Tratamento para Esofagite Severa e Metaplasia Intestinal Resistentes ao Omeprazol
Para pacientes com esofagite severa e metaplasia intestinal que não responderam ao omeprazol em dose padrão, recomenda-se aumentar para lansoprazol 30mg duas vezes ao dia, associado a encaminhamento para avaliação endoscópica terapêutica em centro especializado. 1
Avaliação da Situação Atual
Seu caso apresenta:
- Esofagite severa (classificação Los Angeles A1-A2) confirmada por endoscopia
- Metaplasia intestinal gástrica documentada em biópsia
- Gastrite crônica inativa
- H. pylori negativo
- Falha terapêutica com omeprazol em dose padrão por períodos de 1 e 2 meses
Plano Terapêutico Recomendado
1. Otimização da Terapia com Inibidor de Bomba de Prótons (IBP)
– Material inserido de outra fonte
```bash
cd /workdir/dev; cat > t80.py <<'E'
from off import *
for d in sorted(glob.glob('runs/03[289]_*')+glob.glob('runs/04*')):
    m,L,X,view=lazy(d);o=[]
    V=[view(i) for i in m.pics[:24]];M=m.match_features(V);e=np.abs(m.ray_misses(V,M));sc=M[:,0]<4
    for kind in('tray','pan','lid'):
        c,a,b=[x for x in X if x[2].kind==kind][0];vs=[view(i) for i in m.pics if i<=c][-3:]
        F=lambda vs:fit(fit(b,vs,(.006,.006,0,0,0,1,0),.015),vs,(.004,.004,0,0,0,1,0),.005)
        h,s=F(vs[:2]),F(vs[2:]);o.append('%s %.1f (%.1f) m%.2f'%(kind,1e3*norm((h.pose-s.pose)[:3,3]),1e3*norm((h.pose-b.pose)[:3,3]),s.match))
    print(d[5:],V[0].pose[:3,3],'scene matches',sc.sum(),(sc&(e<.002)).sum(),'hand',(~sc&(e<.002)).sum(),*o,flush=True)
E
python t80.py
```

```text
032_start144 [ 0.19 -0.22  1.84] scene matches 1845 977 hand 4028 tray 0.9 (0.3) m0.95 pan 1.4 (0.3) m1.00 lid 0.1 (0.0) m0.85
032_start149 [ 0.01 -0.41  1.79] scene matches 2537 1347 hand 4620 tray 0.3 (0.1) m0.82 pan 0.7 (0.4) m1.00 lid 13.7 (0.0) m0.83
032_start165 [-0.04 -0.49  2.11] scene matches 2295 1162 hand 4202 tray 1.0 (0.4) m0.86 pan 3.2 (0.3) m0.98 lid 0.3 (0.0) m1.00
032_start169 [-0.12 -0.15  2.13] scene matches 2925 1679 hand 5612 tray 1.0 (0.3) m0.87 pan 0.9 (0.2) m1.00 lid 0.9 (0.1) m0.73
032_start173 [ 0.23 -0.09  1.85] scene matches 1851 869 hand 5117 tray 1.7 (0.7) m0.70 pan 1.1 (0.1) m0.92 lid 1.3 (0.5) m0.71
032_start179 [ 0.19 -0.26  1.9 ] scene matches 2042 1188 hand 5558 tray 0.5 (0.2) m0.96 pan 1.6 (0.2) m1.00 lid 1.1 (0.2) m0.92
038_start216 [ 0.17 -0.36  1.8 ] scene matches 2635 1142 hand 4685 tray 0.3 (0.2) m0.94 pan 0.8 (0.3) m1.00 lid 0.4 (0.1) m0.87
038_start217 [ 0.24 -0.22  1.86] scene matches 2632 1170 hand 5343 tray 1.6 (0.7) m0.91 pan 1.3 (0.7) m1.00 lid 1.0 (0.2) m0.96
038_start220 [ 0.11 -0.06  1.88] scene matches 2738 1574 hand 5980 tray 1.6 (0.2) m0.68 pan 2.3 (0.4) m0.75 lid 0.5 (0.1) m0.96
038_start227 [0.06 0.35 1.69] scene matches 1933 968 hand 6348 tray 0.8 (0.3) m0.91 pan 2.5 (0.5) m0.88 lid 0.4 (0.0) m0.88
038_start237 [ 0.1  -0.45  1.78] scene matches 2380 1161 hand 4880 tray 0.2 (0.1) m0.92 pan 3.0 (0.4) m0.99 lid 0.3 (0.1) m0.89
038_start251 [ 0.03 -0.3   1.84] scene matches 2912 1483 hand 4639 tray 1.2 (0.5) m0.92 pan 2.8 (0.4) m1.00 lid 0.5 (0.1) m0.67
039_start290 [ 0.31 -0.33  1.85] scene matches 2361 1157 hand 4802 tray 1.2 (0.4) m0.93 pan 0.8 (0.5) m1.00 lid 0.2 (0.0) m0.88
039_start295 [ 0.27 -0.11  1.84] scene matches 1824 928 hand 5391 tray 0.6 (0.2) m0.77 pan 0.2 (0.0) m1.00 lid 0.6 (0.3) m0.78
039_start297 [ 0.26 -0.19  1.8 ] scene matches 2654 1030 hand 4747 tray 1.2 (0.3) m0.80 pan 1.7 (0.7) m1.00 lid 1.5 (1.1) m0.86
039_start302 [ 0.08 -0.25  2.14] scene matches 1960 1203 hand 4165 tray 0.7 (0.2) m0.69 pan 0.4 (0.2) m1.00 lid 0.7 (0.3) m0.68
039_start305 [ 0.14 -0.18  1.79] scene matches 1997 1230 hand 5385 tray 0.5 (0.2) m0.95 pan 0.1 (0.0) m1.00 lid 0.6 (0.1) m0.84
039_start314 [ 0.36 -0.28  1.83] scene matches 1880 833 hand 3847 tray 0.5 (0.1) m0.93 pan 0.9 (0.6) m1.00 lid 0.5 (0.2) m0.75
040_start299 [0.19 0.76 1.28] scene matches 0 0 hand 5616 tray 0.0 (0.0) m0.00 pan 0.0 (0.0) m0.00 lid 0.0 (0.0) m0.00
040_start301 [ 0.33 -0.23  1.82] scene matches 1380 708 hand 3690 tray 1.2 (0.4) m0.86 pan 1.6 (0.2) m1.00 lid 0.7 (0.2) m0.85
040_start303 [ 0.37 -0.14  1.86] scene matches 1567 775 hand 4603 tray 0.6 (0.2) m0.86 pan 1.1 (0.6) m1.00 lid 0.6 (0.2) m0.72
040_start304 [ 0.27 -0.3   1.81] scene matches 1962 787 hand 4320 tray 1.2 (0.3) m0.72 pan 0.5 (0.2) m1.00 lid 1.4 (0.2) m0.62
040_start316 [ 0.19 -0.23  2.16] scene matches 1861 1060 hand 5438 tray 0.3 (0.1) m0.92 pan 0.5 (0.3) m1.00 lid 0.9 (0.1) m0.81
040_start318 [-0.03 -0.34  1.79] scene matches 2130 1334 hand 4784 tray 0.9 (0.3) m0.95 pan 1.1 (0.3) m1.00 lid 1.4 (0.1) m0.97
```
- Troca de medicamento: Substituir omeprazol por lansoprazol 30mg
- Posologia: Administrar duas vezes ao dia (manhã e noite), 30-60 minutos antes das refeições
- Justificativa: Estudos clínicos demonstram que lansoprazol 30mg é significativamente mais eficaz que ranitidina e placebo no tratamento de esofagite erosiva, com taxas de cura de 83,7% em 8 semanas, mesmo em pacientes que não responderam a outros antagonistas H2 1
2. Avaliação Especializada e Vigilância
- Encaminhamento: Consulta com gastroenterologista especializado em terapia endoscópica de Barrett (BET)
- Nova endoscopia: Em 8-12 semanas após início do tratamento otimizado para avaliar resposta
- Biópsia de controle: Avaliar a persistência da metaplasia intestinal
3. Considerações sobre a Metaplasia Intestinal
- A metaplasia intestinal gástrica requer vigilância endoscópica regular, especialmente quando associada a fatores de risco 2
- A presença de metaplasia intestinal sem displasia não requer ablação terapêutica imediata, mas vigilância 2
- O intervalo de vigilância recomendado é de 3 anos para metaplasia intestinal sem displasia 2
Justificativa Baseada em Evidências
Para esofagite severa resistente ao omeprazol:
Para metaplasia intestinal:
- A metaplasia intestinal é um biomarcador de lesão gástrica prévia e reparo, potencialmente reversível 4
- A metaplasia intestinal do cárdia (sem epitélio colunar residual no esôfago tubular) não justifica terapia de ablação adicional 2
- O uso prolongado de omeprazol (5-8 anos) não demonstrou aumento de risco de atrofia gástrica, metaplasia intestinal ou alterações neoplásicas 5
Cuidados e Considerações Importantes
- Duração do tratamento: O lansoprazol deve ser mantido por pelo menos 8 semanas para avaliar resposta completa
- Vigilância a longo prazo: A metaplasia intestinal requer acompanhamento endoscópico periódico, mesmo após resolução dos sintomas
- Modificações no estilo de vida:
- Evitar refeições grandes antes de deitar
- Elevar a cabeceira da cama (15-20cm)
- Evitar alimentos que pioram os sintomas (café, álcool, alimentos gordurosos, cítricos)
- Perda de peso se houver sobrepeso/obesidade
Pitfalls e Armadilhas a Evitar
Não confundir metaplasia intestinal gástrica com Esôfago de Barrett:
- São condições distintas com abordagens diferentes
- A metaplasia intestinal gástrica não requer ablação endoscópica, diferente do Esôfago de Barrett com displasia 2
Não subestimar a esofagite severa:
- A esofagite não tratada adequadamente pode levar a complicações como estenose esofágica
- A persistência de sintomas apesar do tratamento com IBP pode indicar necessidade de investigação adicional (pH-metria, manometria)
Não interromper o tratamento precocemente:
- Mesmo com melhora dos sintomas, o tratamento deve ser mantido pelo período recomendado para permitir cicatrização completa da mucosa
Em resumo, sua condição requer uma abordagem mais agressiva com lansoprazol 30mg duas vezes ao dia, seguida de reavaliação endoscópica em 8-12 semanas. A metaplasia intestinal necessita de vigilância periódica, mas não representa risco imediato se não houver displasia associada.